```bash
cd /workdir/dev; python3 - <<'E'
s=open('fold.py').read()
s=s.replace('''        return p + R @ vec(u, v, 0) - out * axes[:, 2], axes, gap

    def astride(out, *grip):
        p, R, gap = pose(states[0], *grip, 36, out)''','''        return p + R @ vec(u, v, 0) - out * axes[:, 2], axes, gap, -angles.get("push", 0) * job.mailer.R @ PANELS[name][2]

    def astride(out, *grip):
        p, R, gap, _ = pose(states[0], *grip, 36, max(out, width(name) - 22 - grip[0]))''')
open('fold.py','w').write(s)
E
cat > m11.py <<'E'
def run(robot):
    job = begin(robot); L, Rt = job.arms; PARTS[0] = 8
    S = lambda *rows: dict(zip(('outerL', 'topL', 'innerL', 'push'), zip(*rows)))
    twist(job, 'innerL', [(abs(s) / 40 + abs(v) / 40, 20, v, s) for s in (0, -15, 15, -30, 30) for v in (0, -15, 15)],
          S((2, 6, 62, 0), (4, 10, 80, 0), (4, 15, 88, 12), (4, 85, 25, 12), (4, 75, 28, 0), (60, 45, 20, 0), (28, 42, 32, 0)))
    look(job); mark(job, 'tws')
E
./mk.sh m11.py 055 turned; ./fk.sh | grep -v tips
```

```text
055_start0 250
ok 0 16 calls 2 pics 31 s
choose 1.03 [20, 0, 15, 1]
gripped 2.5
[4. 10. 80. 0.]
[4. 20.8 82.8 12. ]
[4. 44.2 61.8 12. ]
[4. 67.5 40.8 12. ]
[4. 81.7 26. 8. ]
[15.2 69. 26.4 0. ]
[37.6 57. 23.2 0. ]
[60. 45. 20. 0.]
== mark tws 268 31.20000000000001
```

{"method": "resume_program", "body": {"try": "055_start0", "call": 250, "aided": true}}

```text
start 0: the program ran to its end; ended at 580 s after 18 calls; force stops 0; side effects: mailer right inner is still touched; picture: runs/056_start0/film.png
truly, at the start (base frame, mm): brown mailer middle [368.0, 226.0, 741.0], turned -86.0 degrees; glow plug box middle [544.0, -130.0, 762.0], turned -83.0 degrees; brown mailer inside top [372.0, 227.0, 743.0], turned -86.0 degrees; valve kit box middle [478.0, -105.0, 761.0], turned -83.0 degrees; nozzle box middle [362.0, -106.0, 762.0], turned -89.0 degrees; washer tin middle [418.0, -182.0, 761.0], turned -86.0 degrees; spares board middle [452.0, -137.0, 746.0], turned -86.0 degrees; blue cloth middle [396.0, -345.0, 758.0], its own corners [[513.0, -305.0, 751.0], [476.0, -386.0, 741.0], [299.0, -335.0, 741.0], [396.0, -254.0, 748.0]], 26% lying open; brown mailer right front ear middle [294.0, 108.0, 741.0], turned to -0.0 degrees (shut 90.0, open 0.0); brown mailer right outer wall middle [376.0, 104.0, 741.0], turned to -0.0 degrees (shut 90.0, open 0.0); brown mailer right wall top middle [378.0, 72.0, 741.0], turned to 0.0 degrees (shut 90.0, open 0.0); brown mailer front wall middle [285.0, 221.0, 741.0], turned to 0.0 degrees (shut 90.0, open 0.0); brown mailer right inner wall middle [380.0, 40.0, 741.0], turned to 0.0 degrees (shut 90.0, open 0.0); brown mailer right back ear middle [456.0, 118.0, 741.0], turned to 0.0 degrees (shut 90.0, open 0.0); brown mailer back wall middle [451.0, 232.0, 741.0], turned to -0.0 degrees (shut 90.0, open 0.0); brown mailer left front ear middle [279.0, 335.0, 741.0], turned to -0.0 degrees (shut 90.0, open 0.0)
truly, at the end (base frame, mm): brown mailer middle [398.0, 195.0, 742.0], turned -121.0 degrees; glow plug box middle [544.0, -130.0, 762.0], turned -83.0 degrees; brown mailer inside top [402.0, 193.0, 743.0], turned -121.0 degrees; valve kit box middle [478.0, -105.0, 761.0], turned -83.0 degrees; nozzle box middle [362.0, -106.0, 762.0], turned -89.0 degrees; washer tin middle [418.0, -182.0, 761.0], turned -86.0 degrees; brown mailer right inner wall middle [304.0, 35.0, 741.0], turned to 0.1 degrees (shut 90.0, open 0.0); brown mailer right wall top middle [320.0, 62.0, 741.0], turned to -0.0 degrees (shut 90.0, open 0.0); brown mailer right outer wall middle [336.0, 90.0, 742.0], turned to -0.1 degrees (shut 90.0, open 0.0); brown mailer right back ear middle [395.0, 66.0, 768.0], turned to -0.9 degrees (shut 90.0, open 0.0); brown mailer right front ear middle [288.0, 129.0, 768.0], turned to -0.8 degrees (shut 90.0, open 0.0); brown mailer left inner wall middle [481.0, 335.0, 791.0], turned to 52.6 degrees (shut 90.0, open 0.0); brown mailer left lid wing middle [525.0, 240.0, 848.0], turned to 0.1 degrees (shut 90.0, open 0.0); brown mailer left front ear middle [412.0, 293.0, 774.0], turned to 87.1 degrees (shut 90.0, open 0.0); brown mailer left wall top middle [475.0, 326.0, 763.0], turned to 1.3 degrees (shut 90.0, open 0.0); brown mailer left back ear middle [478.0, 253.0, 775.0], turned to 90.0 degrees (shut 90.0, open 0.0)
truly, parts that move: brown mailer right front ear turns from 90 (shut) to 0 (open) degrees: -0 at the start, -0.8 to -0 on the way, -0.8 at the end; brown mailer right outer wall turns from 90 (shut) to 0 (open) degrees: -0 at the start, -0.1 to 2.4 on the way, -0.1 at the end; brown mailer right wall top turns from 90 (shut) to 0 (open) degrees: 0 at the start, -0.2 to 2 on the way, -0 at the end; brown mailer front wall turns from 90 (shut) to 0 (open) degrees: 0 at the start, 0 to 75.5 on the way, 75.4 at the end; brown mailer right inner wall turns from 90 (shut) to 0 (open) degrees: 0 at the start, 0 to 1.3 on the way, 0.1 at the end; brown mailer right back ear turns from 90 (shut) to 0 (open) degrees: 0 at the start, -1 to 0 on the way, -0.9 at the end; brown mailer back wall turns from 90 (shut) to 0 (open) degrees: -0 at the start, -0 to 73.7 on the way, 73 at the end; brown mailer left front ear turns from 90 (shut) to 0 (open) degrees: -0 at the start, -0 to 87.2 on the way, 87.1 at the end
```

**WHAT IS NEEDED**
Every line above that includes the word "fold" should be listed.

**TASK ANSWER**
s=open('fold.py').read()
open('fold.py','w').write(s)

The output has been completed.